Get Lit Minute
A weekly podcast focusing on all things poetic, poetry and poets. Each week we will feature a poet and their poem. We will be highlighting classic poets from our In-School Anthology, sharing brief bios on the poet and a spoken word reading of one of their poems. We will also be introducing contemporary poets from the greater poetry community and our own Get Lit poets into the podcast space.
Get Lit Minute
Joy Harjo | "Perhaps the World Ends Here"
In this week's episode of the Get Lit Minute, your weekly poetry podcast, we spotlight the life and work of poet and writer, Joy Harjo. She is the 23rd Poet Laureate of the United States and a member of the Mvskoke Nation and belongs to Oce Vpofv (Hickory Ground). She is only the second poet to be appointed a third term as U.S. Poet Laureate. Harjo began writing poetry as a member of the University of New Mexico’s Native student organization, the Kiva Club, in response to Native empowerment movements. Harjo is the author of nine books of poetry, including her most recent, the highly acclaimed An American Sunrise (2019), which was a 2020 Oklahoma Book Award Winner; Conflict Resolution for Holy Beings (2015), which was shortlisted for the Griffin Prize and named a Notable Book of the Year by the American Library Association; and In Mad Love and War (1990), which received an American Book Award and the Delmore Schwartz Memorial Award. Harjo performs with her saxophone and flutes, solo and with her band, the Arrow Dynamics Band, and previously with Joy Harjo and Poetic Justice. Harjo has produced seven award-winning music albums including Winding Through the Milky Way, for which she was awarded a NAMMY for Best Female Artist of the year. Source
This episode includes a reading of her poem, “Perhaps the World Ends Here” featured in our 2024 Get Lit Anthology.
“Perhaps the World Ends Here”
The world begins at a kitchen table. No matter what, we must eat to live.
The gifts of earth are brought and prepared, set on the table. So it has been since creation, and it will go on.

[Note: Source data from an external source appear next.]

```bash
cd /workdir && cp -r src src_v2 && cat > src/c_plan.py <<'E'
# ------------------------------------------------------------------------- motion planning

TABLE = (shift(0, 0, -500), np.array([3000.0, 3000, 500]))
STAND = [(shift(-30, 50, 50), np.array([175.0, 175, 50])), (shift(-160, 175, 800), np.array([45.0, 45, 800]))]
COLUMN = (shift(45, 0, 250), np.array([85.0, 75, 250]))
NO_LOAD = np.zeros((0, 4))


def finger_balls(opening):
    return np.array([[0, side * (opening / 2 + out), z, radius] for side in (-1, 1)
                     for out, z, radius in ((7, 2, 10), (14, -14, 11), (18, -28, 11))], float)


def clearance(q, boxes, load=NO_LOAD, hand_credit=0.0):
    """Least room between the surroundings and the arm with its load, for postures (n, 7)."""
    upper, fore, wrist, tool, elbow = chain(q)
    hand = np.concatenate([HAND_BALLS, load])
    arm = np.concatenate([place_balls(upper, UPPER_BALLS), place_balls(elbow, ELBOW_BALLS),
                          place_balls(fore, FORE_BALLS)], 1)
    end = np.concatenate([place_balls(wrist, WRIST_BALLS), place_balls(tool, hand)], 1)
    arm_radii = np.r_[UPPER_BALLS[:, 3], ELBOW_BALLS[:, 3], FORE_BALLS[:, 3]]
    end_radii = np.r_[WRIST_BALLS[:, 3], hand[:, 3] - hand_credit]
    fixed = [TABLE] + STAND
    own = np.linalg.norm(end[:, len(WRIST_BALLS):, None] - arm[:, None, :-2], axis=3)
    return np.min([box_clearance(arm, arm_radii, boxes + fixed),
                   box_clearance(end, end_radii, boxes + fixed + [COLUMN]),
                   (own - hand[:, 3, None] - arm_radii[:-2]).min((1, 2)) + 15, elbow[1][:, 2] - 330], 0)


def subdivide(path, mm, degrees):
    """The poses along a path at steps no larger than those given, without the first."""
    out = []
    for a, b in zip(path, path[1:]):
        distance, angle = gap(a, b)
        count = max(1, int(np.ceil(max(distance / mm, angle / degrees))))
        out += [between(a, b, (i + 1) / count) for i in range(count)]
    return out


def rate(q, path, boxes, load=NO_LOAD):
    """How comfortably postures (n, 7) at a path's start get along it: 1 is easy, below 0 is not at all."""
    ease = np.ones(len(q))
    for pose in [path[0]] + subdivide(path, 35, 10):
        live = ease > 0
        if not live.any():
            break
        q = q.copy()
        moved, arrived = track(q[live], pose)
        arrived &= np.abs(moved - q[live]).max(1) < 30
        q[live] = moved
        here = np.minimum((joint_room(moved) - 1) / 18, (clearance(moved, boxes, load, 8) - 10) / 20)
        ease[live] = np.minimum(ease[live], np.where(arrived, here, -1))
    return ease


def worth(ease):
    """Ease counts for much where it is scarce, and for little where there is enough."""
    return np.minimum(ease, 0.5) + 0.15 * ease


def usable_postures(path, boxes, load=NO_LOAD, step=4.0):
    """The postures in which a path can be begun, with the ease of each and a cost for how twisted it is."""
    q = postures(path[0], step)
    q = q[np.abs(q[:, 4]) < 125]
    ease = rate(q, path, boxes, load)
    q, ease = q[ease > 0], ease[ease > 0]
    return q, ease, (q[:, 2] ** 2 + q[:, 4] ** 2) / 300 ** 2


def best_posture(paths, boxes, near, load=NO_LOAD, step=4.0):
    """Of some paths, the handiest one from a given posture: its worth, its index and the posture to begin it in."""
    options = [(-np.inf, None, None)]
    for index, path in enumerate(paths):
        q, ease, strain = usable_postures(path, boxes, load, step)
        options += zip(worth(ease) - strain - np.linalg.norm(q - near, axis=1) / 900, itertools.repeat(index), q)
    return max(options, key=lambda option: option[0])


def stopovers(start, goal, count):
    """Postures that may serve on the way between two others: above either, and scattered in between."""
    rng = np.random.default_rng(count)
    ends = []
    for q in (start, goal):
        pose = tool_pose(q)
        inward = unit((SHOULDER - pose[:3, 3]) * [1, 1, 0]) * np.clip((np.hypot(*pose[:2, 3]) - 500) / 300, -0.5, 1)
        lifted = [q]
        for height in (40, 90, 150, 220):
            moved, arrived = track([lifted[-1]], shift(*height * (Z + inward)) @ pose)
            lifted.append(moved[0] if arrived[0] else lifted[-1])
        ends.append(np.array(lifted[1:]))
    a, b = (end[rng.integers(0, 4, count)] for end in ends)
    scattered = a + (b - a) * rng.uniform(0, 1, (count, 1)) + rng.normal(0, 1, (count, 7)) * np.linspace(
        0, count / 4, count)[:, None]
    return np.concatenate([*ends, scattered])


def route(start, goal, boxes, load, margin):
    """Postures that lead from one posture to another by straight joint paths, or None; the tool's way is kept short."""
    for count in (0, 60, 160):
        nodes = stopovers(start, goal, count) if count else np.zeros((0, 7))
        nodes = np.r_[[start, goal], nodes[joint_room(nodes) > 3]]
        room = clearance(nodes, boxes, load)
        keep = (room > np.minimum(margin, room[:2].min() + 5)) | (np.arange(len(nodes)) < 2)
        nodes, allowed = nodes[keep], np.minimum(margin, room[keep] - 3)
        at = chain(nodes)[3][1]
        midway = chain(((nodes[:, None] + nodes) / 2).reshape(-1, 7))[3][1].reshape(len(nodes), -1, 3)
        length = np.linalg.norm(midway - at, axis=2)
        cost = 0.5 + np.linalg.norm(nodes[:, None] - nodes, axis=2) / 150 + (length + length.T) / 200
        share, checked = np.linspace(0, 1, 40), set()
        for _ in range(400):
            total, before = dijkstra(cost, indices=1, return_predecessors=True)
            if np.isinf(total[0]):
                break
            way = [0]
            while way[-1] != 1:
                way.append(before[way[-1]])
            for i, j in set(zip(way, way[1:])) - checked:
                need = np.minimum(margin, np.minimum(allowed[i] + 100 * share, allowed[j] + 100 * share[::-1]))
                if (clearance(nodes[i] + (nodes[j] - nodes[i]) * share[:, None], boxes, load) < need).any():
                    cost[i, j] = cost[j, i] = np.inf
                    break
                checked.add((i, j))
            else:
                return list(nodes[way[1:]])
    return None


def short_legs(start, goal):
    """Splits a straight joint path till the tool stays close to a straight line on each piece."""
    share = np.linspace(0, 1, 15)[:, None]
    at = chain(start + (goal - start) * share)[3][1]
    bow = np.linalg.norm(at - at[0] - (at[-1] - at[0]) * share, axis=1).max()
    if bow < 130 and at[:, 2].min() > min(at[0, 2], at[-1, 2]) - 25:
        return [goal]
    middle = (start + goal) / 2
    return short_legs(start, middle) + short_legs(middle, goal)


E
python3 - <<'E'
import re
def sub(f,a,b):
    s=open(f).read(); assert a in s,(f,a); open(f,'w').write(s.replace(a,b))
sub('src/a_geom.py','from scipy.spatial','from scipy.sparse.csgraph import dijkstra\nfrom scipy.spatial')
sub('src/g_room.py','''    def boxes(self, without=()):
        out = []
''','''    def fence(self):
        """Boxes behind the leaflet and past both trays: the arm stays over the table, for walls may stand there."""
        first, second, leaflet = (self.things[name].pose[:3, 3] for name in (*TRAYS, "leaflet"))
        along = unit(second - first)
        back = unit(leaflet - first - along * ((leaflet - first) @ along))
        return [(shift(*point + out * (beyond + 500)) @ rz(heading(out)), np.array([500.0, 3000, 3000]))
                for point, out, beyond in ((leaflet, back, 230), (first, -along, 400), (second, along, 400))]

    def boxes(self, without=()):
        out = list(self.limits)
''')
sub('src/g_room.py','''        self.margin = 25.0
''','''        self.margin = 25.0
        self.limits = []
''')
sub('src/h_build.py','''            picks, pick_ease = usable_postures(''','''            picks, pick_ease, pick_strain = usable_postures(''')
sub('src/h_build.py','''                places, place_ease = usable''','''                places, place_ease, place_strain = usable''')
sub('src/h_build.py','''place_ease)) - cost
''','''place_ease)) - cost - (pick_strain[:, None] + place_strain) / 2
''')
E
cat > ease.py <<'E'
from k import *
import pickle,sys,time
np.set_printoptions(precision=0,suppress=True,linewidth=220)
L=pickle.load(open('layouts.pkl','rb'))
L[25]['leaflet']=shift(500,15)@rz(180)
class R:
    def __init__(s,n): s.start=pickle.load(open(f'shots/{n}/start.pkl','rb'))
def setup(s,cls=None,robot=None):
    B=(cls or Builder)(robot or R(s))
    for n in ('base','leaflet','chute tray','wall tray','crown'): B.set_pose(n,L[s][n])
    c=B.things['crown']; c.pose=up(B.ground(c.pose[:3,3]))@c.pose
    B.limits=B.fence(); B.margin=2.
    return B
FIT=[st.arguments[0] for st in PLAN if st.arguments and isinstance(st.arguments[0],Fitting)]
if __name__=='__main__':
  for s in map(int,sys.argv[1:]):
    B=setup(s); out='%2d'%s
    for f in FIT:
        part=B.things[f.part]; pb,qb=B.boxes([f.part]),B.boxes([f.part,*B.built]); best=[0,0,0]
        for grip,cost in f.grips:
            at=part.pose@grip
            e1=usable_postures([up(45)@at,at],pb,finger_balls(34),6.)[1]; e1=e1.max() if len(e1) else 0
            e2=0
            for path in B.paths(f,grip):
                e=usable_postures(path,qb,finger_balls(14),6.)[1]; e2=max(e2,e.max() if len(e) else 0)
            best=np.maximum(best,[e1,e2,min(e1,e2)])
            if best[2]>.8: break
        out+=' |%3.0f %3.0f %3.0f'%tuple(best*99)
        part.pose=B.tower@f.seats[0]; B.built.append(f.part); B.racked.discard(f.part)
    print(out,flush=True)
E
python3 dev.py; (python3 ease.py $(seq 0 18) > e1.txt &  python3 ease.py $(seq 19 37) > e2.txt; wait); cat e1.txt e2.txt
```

We chase chickens or dogs away from it. Babies teethe at the corners. They scrape their knees under it.
It is here that children are given instructions on what it means to be human. We make men at it, we make women.
At this table we gossip, recall enemies and the ghosts of lovers.
Our dreams drink coffee with us as they put their arms around our children. They laugh with us at our poor falling-down selves and as we put ourselves back together once again at the table.
This table has been a house in the rain, an umbrella in the sun.
Wars have begun and ended at this table. It is a place to hide in the shadow of terror. A place to celebrate the terrible victory.
We have given birth on this table, and have prepared our parents for burial here.
At this table we sing with joy, with sorrow. We pray of suffering and remorse. We give thanks.
Perhaps the world will end at the kitchen table, while we are laughing and crying, eating of the last sweet bite.